A rash of counterfeit tourniquets has turned up online and military officials are concerned U.S. troops could mistake them for the real thing.
“If they make a mistake, it could be a life lost,” said Col. John Kragh, an orthopedic surgeon at the U.S. Army Institute of Surgical Research at Fort Sam Houston, Texas.
There are no documented cases of troops using the bogus tourniquets, which cannot control bleeding, or of any making it into official Department of Defense supply channels.
The fake tourniquets were found in Afghanistan on two separate occasions — though they never made it into the field — and U.S. military officials can only speculate how they got there. The most likely explanation is that they were ordered outside official supply chains to save money or time.
The first counterfeit tourniquets — made to resemble the military’s Combat Application Tourniquets, or CATs — were discovered about two years ago in an Afghan army supply warehouse.
“We purged them from the system without incident,” Kragh said. The way the tourniquet was designed, he said, “was fairly crude and could not possibly work.”

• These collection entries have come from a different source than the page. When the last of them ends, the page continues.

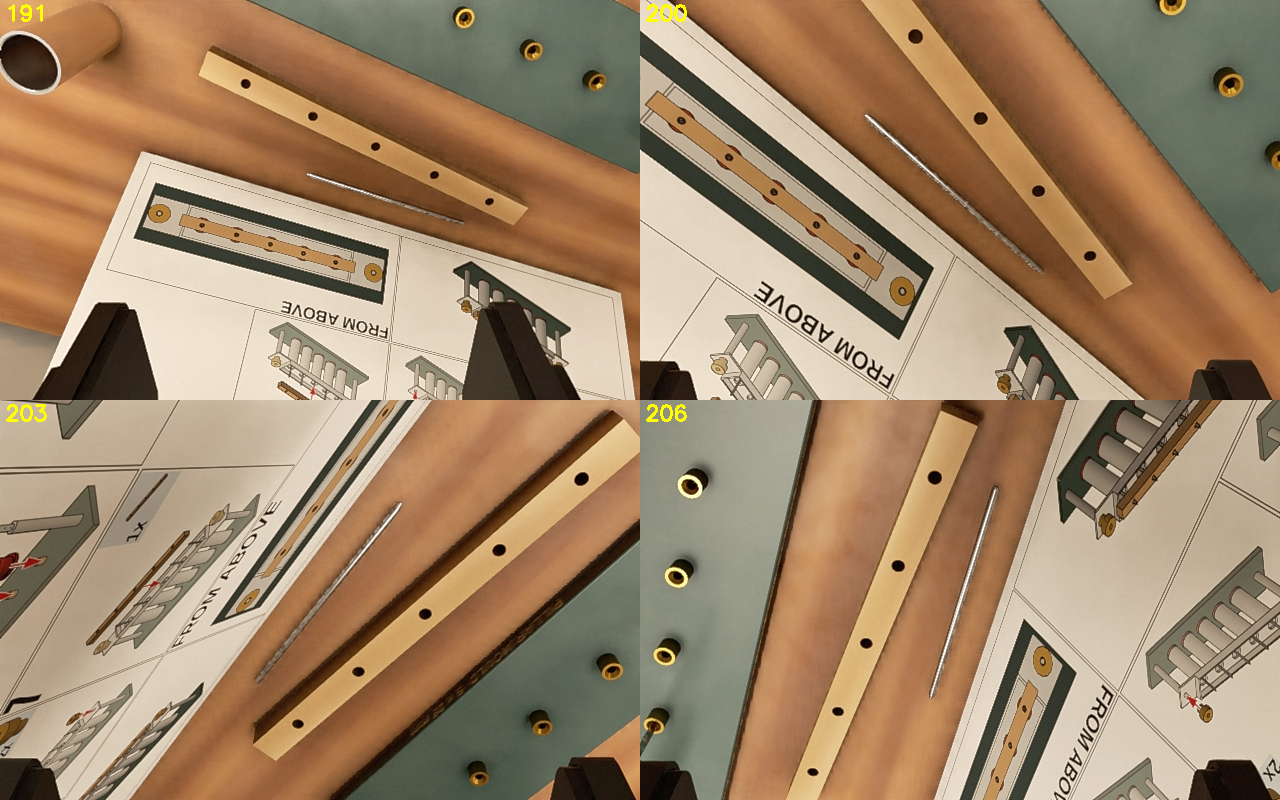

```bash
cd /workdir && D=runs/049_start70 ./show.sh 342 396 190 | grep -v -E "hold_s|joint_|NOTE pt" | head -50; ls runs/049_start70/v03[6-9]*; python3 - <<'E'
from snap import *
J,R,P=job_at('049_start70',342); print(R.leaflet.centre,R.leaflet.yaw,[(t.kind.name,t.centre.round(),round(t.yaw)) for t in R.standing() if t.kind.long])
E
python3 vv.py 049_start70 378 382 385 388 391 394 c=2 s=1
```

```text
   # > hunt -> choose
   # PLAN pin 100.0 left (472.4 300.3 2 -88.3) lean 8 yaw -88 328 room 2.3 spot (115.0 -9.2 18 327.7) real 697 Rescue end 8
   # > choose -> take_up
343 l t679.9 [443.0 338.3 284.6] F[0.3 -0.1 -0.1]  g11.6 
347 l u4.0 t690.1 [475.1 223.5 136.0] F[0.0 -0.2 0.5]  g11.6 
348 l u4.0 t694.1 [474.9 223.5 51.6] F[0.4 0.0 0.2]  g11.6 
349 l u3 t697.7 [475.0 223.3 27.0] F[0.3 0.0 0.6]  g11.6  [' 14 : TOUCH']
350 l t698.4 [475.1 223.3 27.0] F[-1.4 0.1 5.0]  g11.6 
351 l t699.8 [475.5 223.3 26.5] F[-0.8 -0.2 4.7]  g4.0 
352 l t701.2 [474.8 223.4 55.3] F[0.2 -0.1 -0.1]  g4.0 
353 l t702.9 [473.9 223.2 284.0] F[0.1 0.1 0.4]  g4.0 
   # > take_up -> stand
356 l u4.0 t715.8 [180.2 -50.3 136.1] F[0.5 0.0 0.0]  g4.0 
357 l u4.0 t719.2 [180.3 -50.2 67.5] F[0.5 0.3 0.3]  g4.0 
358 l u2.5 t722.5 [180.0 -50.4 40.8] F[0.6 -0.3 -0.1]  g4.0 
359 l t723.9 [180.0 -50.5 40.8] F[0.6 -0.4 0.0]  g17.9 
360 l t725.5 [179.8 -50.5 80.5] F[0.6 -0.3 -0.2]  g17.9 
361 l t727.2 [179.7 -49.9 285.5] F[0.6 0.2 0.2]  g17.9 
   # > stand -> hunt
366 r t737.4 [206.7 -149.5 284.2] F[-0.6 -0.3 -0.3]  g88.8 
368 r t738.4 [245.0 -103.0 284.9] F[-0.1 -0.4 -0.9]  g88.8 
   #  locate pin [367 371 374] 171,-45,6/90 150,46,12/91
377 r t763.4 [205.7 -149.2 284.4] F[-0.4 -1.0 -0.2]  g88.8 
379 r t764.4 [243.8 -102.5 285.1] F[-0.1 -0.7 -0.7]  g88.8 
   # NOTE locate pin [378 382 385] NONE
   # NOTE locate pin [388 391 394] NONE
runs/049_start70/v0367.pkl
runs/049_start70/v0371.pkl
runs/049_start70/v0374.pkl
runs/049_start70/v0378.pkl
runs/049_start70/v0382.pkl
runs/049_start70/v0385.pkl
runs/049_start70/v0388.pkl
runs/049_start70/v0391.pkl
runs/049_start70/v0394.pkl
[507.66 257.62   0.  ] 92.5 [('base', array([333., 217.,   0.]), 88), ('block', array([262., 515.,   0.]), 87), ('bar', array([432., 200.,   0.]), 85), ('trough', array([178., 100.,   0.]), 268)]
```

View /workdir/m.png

Though the U.S. military buys much of the equipment for the Afghan army — from boots and socks to M16s and armored Humvees — it’s still not known whether a U.S. military logistician bought the counterfeit tourniquets, said Lt. Col. Douglas Hodge, department head of the Department of Defense’s Joint Medical Test and Evaluation program in Alexandria, Va.
“It could have been an embassy person or an Afghan army or Afghan police contracting official,” Hodge said. “We just don’t know.”
Recently, a fake Special Operations Forces Tactical Tourniquet was discovered in Afghanistan by the manufacturer Tactical Medical Solutions, but Hodge said he and his team are still searching for information about this tourniquet and how it was discovered. An alert was also sent out in April about a Hong Kong company that had started selling tourniquets that mimic the appearance of the Combat Application Tourniquet, including the copyright markings on the back of the buckle.
“We’ve found maybe four or five (companies) that appear to make similar devices or direct copies,” Hodge said.
The only way the counterfeit tourniquets could have ended up in Afghanistan is someone bought the ersatz items outside of approved Department of Defense channels, said Maj. Brandi Ritter, assistant department head of Joint Medical Test and Evaluation. The logisticians are given discretion to buy items outside official DOD channels as a way to get items faster and sometimes cheaper, Ritter said.
“The issue with the supply system is that it can be very frustrating when you are far forward,” she said. “The actual DOD system is very methodical, and it can take longer to get items than if you were to order directly from the company.”
But once logisticians buy items outside this system, it’s much more difficult to monitor quality. Both Ritter and Hodge said logisticians should buy tourniquets through approved DOD sources as a way to ensure authenticity.
“If you want to buy your Hershey bars from someone else, I guess that is OK,” Hodge said. “But I wouldn’t buy medical equipment from unapproved sources.”
All U.S. troops are issued a Combat Action Tourniquet prior to deployment. Slipped around a limb, the tourniquet’s nylon strap is cinched, and then a plastic bar on top is twisted, crimping the artery. When tightened, the tourniquet shuts off the flow of blood to the limb.
It has been proven that the Army’s CAT tourniquets save lives, and they have become big business recently as other emergency services, such as law enforcement agencies and ambulance services, stock up. “There’s a lot of money to be made,” Ritter said.
A Hong Kong company called World-Element purports that its tourniquets are meant for use in role-playing war games, such as paintball, or during training.
The tourniquets are sold on the company’s website for $8.50 each; authentic CATs cost about $30 apiece. The World-Element product is identical to the military’s tourniquet in almost every way, except for an important and potentially fatal distinction: the bar bends when twisted.
“The rod bends way too much. It’s like Gumby’s arms,” Kragh said. But unless you were an expert, he said, “you would have a tough time telling the difference. They have all the logos and the trademark items and instructions for use like a normal CAT, but they don’t work.”
Though it’s still not known whether the item was expressly intended as a counterfeit, Ritter pointed out that the company even duplicated the Defense Supply Center’s national stocking number, the most common way to identify the item. She said that the DOD is working with the U.S. Food and Drug Administration on a possible criminal investigation.
Ritter reminded troops that they should not be afraid to use their tourniquets, but they should be mindful about purchasing them online.
“The problem is,” she said, “You can Google CAT tourniquet and put the [national stocking number] in there, and you are going to get some of the counterfeit sites.”